The statement dismissed as a “farce” the trial earlier this month of two men who were fined 100,000 drams ($185) each for taking part in the April 5 attack on photojournalists present at an opposition rally in downtown Yerevan. They were part of a larger group of burly men that tried to disrupt the protest, throwing eggs at its organizers and setting off firecrackers. The thugs, who reportedly work for government-connected wealthy individuals, went on to indiscriminately smash most of the video and still cameras that caught their faces. Dozens of police officers led by General Hovannes Varian stood by and refused to intervene.

“Neither the investigating body nor the court showed a desire to protect the journalists’ right to collect and disseminate information, not to mention the fact that the imposed punishment was not commensurate with the deed,” the media groups said.

“We expected that there will be other revelations and trials but nothing has been done over the past period to identify the perpetrators of the other violent acts,” they added, pointing to the beating by the police of four journalists covering the brutal break-up of the April 12-13 protest near President Robert Kocharian’s Yerevan residence.

One of those journalists, Hayk Gevorgian of the “Haykakan Zhamanak,” says that Varian, who is the deputy chief of the national police service, personally stole his camera before ordering subordinates to attack him. Gevorgian spent two weeks recovering from severe injuries sustained during the beating. Ashot Melikian of the Committee to Protect Freedom of Speech deplored the fact Varian has faced no official inquiries or any disciplinary action over the allegations.
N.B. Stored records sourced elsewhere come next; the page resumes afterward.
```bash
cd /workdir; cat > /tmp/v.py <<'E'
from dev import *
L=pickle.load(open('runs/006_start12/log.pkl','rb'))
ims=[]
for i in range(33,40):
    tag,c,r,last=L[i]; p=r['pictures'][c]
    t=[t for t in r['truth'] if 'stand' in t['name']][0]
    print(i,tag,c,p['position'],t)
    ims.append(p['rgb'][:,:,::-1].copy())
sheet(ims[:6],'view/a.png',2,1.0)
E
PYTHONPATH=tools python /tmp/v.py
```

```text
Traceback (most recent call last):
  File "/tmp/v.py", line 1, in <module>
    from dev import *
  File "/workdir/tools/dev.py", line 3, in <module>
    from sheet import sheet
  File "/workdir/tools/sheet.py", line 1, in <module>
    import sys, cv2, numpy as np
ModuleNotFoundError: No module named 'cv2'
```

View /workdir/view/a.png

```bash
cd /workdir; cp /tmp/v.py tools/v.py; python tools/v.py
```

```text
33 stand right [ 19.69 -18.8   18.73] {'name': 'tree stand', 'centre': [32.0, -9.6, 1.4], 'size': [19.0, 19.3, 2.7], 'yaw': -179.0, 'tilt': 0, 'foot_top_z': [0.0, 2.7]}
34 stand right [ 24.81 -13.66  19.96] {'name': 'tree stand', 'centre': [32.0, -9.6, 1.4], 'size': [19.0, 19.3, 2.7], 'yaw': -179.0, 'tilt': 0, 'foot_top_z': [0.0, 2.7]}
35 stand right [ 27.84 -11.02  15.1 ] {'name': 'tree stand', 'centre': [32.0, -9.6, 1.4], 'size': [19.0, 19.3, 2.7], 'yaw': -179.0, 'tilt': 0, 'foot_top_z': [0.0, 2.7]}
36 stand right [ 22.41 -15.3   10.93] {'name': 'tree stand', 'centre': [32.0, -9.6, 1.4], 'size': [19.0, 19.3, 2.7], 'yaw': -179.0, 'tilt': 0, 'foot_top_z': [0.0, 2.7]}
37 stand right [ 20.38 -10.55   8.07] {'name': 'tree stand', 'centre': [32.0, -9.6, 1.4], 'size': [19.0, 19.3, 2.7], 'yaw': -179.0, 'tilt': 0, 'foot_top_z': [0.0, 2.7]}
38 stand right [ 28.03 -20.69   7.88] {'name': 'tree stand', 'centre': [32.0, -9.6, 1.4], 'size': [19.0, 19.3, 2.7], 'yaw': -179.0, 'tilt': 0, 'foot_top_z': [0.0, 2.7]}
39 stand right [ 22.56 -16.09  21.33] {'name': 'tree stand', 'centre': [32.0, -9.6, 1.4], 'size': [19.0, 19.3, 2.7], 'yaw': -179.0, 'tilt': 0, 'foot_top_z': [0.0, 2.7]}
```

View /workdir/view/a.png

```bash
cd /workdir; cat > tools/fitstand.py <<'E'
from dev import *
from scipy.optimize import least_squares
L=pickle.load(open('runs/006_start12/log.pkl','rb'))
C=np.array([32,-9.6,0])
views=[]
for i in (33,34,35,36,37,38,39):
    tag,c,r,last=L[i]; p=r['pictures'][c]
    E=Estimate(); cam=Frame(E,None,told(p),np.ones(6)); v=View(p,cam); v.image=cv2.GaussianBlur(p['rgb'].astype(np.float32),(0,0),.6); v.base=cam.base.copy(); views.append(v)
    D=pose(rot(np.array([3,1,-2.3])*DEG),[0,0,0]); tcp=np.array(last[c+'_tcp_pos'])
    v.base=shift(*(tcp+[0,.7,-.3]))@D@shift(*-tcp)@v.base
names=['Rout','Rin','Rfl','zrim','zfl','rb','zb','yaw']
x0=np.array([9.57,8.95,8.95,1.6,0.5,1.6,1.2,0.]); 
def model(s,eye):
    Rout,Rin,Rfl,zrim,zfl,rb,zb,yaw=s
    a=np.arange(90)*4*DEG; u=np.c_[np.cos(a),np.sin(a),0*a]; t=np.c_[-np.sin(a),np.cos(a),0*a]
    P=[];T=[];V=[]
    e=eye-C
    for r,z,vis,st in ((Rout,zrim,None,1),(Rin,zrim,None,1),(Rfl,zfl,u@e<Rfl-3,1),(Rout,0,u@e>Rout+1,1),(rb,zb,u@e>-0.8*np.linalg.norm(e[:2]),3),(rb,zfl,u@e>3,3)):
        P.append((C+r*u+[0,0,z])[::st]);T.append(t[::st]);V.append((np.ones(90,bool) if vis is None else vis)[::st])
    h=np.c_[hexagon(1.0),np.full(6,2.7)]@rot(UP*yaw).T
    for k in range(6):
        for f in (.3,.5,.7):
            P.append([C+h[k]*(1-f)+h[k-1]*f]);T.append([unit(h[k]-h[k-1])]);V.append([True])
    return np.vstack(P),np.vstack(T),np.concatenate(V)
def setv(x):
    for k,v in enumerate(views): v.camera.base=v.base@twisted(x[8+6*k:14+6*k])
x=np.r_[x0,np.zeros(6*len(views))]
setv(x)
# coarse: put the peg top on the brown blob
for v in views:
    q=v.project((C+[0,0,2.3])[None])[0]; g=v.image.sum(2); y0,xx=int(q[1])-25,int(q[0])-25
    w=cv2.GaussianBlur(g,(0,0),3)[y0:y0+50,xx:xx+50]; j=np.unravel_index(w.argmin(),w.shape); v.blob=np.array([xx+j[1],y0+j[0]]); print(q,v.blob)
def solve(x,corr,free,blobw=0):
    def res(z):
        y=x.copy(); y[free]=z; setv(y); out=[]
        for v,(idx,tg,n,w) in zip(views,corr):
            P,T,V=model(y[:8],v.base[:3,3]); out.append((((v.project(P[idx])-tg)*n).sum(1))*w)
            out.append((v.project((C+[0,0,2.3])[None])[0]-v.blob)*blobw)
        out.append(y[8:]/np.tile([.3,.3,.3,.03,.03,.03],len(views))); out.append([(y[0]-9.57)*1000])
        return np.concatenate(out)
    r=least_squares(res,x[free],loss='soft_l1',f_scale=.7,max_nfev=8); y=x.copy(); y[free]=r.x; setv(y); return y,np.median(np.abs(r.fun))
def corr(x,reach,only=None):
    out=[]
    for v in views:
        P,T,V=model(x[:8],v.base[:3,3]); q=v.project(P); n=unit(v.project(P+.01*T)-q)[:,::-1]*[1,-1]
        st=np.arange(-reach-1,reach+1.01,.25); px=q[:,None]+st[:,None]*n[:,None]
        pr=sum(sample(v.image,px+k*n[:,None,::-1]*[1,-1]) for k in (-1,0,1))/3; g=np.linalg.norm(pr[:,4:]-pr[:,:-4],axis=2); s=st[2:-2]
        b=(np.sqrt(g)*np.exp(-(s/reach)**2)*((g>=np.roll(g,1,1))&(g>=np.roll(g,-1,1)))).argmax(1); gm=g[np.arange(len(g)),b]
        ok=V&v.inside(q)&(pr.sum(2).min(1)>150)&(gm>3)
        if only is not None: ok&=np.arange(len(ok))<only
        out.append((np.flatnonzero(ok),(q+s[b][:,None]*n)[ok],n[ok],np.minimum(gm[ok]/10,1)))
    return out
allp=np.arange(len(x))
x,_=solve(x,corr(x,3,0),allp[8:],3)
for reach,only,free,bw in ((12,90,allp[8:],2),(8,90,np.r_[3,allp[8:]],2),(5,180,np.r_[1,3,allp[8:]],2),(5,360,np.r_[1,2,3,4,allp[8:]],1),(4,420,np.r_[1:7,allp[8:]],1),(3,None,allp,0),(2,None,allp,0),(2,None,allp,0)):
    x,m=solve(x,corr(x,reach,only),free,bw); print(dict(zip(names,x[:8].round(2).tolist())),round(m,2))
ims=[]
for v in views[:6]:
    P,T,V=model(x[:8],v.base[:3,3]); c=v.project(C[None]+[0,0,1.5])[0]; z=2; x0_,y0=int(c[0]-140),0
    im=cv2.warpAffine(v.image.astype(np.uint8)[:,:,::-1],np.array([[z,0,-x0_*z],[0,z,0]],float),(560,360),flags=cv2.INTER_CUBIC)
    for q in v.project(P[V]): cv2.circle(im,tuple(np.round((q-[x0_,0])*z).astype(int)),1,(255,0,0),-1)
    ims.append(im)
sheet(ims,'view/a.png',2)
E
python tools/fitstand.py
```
The joint statement also urged Armenian journalists to close ranks in the face of what its signatories see as a government effort to further curb press freedoms in the country. According to Boris Navasardian, chairman of the Yerevan Press Club (YPC), the Armenian media community must consider violence against a single journalist an affront to free speech.

The Armenian media’s coverage of the recent standoff between the government and the opposition was scrutinized at a seminar held by the YPC on Tuesday. Levon Barseghian, chairman of the Asparez Club of journalists in Armenia’s second city of Gyumri, described it as largely “distorted,” singling out local television stations for criticism.

“TV and radio stations seem to have an invisible bar which they are not allowed to cross in order to speak more freely and criticize the authorities, especially Robert Kocharian,” Barseghian told the seminar. He was particularly scathing about the Kocharian-controlled state television’s coverage of the confrontation, denouncing it as “adverse and disastrous.”

In Navasardian’s words, this situation makes even more urgent the reopening of A1+, Armenia’s sole major private network that was often critical of the authorities. A1+ was controversially forced off the air more than two years ago. The authorities have since resisted strong international pressure for its reopening. The continuing ban on A1+ is the main reason why the Armenian media was recently rated “not free” by Freedom House, a New York-based human rights group, for the second consecutive year.

Addressing the Council of Europe last week, Kocharian disputed assertions that Armenia’s electronic have lacked diversity and pluralism since A1+’s closure and urged the Strasbourg-based organization to remove the issue from the agenda of its ongoing monitoring of his administration’s human rights record.

But Navasardian disagreed, saying that A1+’s return to the airwaves is “the only chance to have an independent electronic media outlet in Armenia.” “Journalists or a group of journalists do not have the resources and the political cover to set up such a television channel,” he said. “That is the reason why we talk so much about A1+.”